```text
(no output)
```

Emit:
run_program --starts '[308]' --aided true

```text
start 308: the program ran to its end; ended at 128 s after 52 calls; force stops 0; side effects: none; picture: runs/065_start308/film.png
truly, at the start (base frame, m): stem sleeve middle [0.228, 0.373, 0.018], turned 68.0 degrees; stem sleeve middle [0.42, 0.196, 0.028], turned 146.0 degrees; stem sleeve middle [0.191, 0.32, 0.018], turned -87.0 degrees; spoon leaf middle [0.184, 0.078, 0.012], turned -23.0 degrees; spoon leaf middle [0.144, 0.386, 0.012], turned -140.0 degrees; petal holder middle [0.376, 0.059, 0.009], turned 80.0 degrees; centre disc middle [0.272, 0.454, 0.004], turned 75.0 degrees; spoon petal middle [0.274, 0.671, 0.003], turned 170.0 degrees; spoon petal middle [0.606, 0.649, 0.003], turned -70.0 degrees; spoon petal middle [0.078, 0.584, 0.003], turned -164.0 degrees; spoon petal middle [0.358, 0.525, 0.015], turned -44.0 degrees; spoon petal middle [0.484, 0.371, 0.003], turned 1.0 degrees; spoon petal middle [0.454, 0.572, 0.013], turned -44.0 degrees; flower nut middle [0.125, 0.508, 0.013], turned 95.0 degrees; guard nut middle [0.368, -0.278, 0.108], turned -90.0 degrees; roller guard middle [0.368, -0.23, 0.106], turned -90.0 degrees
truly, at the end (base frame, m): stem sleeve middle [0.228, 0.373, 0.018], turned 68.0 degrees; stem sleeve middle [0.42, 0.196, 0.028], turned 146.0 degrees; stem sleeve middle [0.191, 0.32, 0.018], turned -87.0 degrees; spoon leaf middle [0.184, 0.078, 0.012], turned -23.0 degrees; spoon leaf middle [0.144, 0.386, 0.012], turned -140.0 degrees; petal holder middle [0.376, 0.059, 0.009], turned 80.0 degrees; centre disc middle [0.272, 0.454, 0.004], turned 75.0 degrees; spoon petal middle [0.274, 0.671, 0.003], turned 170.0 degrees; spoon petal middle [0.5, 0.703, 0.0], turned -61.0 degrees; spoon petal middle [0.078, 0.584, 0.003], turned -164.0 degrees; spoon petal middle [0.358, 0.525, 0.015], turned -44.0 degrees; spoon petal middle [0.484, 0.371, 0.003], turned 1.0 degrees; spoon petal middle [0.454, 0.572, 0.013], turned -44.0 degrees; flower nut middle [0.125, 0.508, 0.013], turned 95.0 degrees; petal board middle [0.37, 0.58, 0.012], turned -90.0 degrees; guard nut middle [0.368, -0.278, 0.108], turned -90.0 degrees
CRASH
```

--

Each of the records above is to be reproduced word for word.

```text
(no output)
```

Emit:
run_program --starts '[308]' --aided true

```text
start 308: the program ran to its end; ended at 128 s after 52 calls; force stops 0; side effects: none; picture: runs/065_start308/film.png
truly, at the start (base frame, m): stem sleeve middle [0.228, 0.373, 0.018], turned 68.0 degrees; stem sleeve middle [0.42, 0.196, 0.028], turned 146.0 degrees; stem sleeve middle [0.191, 0.32, 0.018], turned -87.0 degrees; spoon leaf middle [0.184, 0.078, 0.012], turned -23.0 degrees; spoon leaf middle [0.144, 0.386, 0.012], turned -140.0 degrees; petal holder middle [0.376, 0.059, 0.009], turned 80.0 degrees; centre disc middle [0.272, 0.454, 0.004], turned 75.0 degrees; spoon petal middle [0.274, 0.671, 0.003], turned 170.0 degrees; spoon petal middle [0.606, 0.649, 0.003], turned -70.0 degrees; spoon petal middle [0.078, 0.584, 0.003], turned -164.0 degrees; spoon petal middle [0.358, 0.525, 0.015], turned -44.0 degrees; spoon petal middle [0.484, 0.371, 0.003], turned 1.0 degrees; spoon petal middle [0.454, 0.572, 0.013], turned -44.0 degrees; flower nut middle [0.125, 0.508, 0.013], turned 95.0 degrees; guard nut middle [0.368, -0.278, 0.108], turned -90.0 degrees; roller guard middle [0.368, -0.23, 0.106], turned -90.0 degrees
truly, at the end (base frame, m): stem sleeve middle [0.228, 0.373, 0.018], turned 68.0 degrees; stem sleeve middle [0.42, 0.196, 0.028], turned 146.0 degrees; stem sleeve middle [0.191, 0.32, 0.018], turned -87.0 degrees; spoon leaf middle [0.184, 0.078, 0.012], turned -23.0 degrees; spoon leaf middle [0.144, 0.386, 0.012], turned -140.0 degrees; petal holder middle [0.376, 0.059, 0.009], turned 80.0 degrees; centre disc middle [0.272, 0.454, 0.004], turned 75.0 degrees; spoon petal middle [0.274, 0.671, 0.003], turned 170.0 degrees; spoon petal middle [0.5, 0.703, 0.0], turned -61.0 degrees; spoon petal middle [0.078, 0.584, 0.003], turned -164.0 degrees; spoon petal middle [0.358, 0.525, 0.015], turned -44.0 degrees; spoon petal middle [0.484, 0.371, 0.003], turned 1.0 degrees; spoon petal middle [0.454, 0.572, 0.013], turned -44.0 degrees; flower nut middle [0.125, 0.508, 0.013], turned 95.0 degrees; petal board middle [0.37, 0.58, 0.012], turned -90.0 degrees; guard nut middle [0.368, -0.278, 0.108], turned -90.0 degrees
CRASH
```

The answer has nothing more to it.